Notre époque tourmentée est régulièrement comparée aux années 1930, que ce soit en raison de la remontée en puissance spectaculaire des extrémismes ou du marasme économique provoqué par les guerres en cours. Il semble donc particulièrement légitime de se retourner vers cette ère de grande confusion pour tenter d’en percevoir les enseignements. Pendant la Grande Dépression, un veuf menacé de voir sa fille unique confiée à l’adoption se retrouve contraint de tout mettre en œuvre pour remédier à cette situation sans se retrouver déchu de ses droits. Il accepte pour cela une mission à haut risque qui consiste à acheminer une cargaison d’or pour le compte de commanditaires tout puissants dans l’Oregon de 1933. La construction est convenue, mais Padraic McKinley en tire un parti plutôt habile, avec la complicité de deux acteurs galvanisés par leurs rôles : Ethan Hawke en père courage et Russell Crowe, jamais aussi à son aise que dans les emplois de méchants, comme l’a démontré tout récemment sa composition d’Hermann Göring dans Nuremberg.

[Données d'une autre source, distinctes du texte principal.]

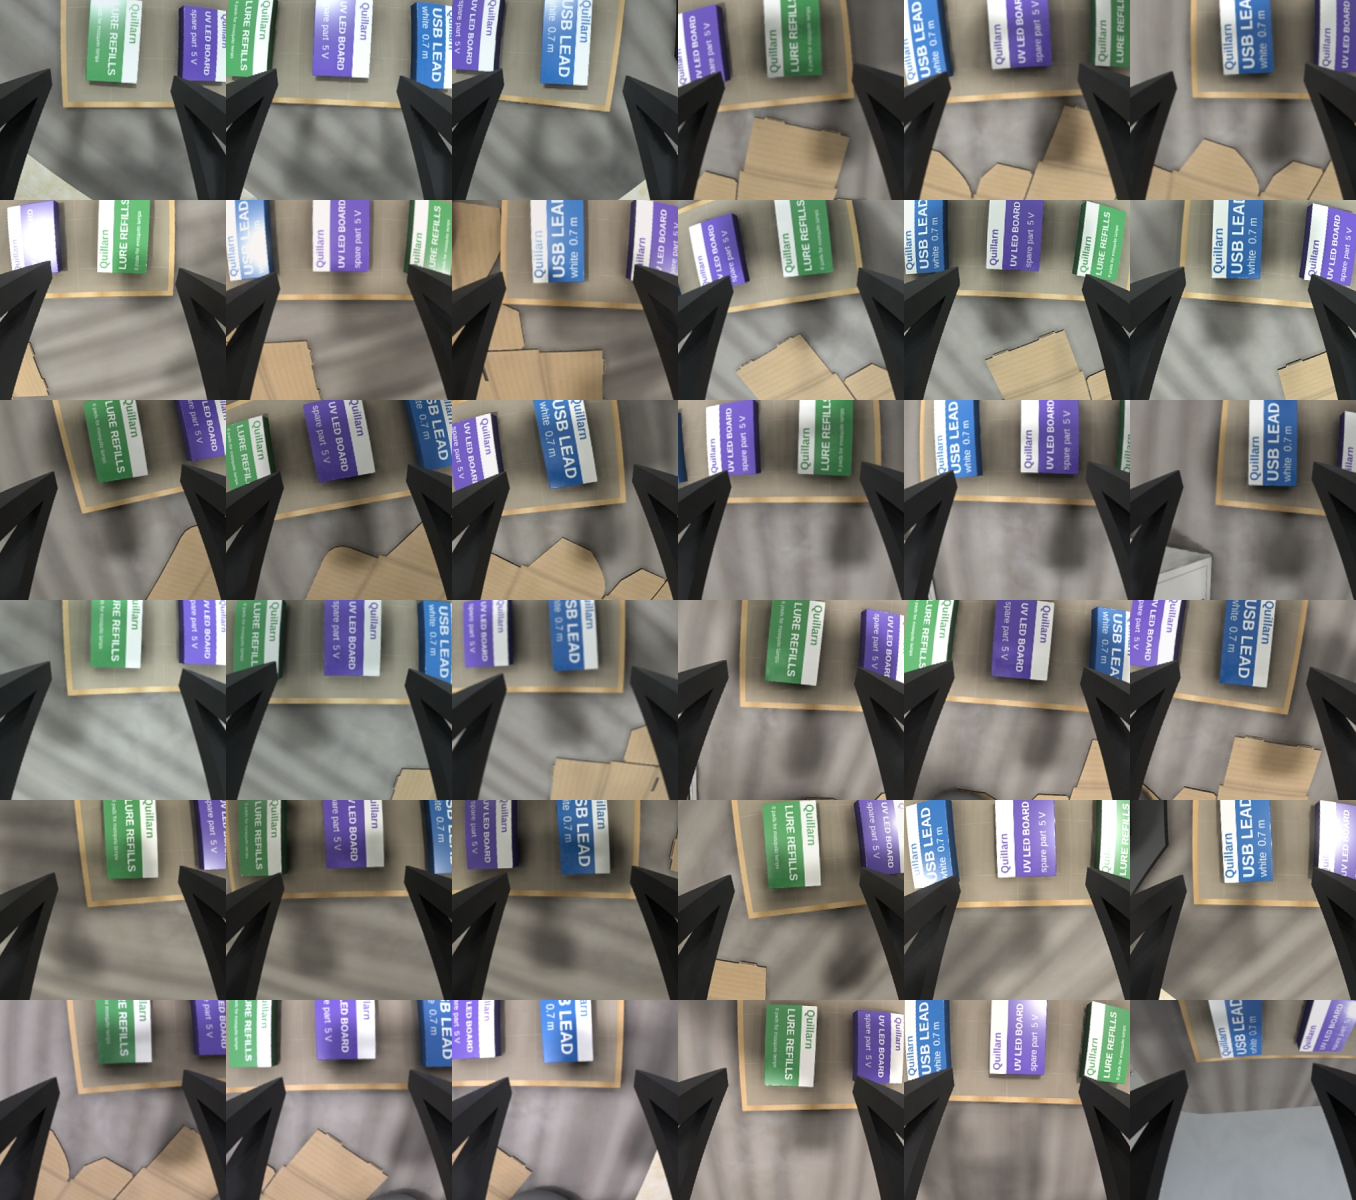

L’intrigue des Contrebandiers brasse des thèmes romanesques empruntés à Victor Hugo (le bagne des Misérables) et John Steinbeck par sa peinture d’une population déclassée au sein de laquelle les familles les plus vulnérables sont menacées d’implosion. L’intrigue exploite ce contexte socio-économique tourmenté comme toile de fond d’un film d’aventures qui ne boude jamais son plaisir, donc le nôtre.



Russell Crowe



Passé du montage à la réalisation avec un sens du rythme éprouvé, Padraic McKinley perpétue la plus pure tradition d’un cinéma hollywoodien qui ne craignait jamais de se confronter aux grands sentiments, quitte à tirer parti des vertus du manichéisme dans des circonstances extrêmes. Les contrebandiers est un pur film d’aventure qui exacerbe les grands sentiments et s’offre quelque jolis morceaux de bravoure, à l’instar de cette traversée sur un pont de liane avec une cargaison de lingots d’or qui témoigne d’un réel amour de ce cinéma, en renouvelant une situation exploitée aussi bien dans King Kong (1933), Le convoi de la peur (1977), Indiana Jones et le Temple maudit (1984) que Shrek (2001) et même par Laurel et Hardy dans Les montagnards sont là (1938) où le burlesque frise l’absurde pur et dur. Sans chercher à faire du neuf avec du vieux, Padraic McKinley exploite à merveille les ressources de cette épreuve de vérité, au sein d’une équipée en forme de parcours du combattant qui répond avec efficacité à l’attente des amateurs du genre. C’est d’ailleurs précisément parce qu’il remplit scrupuleusement son cahier des charges que Les contrebandiers renoue avec la fonction première du cinéma hollywoodien : le plaisir du grand spectacle. Il serait injuste de demander davantage à un film conçu dans cet objectif, tant il s’avère honnête vis-à-vis de son enjeu initial et s’en donne les moyens.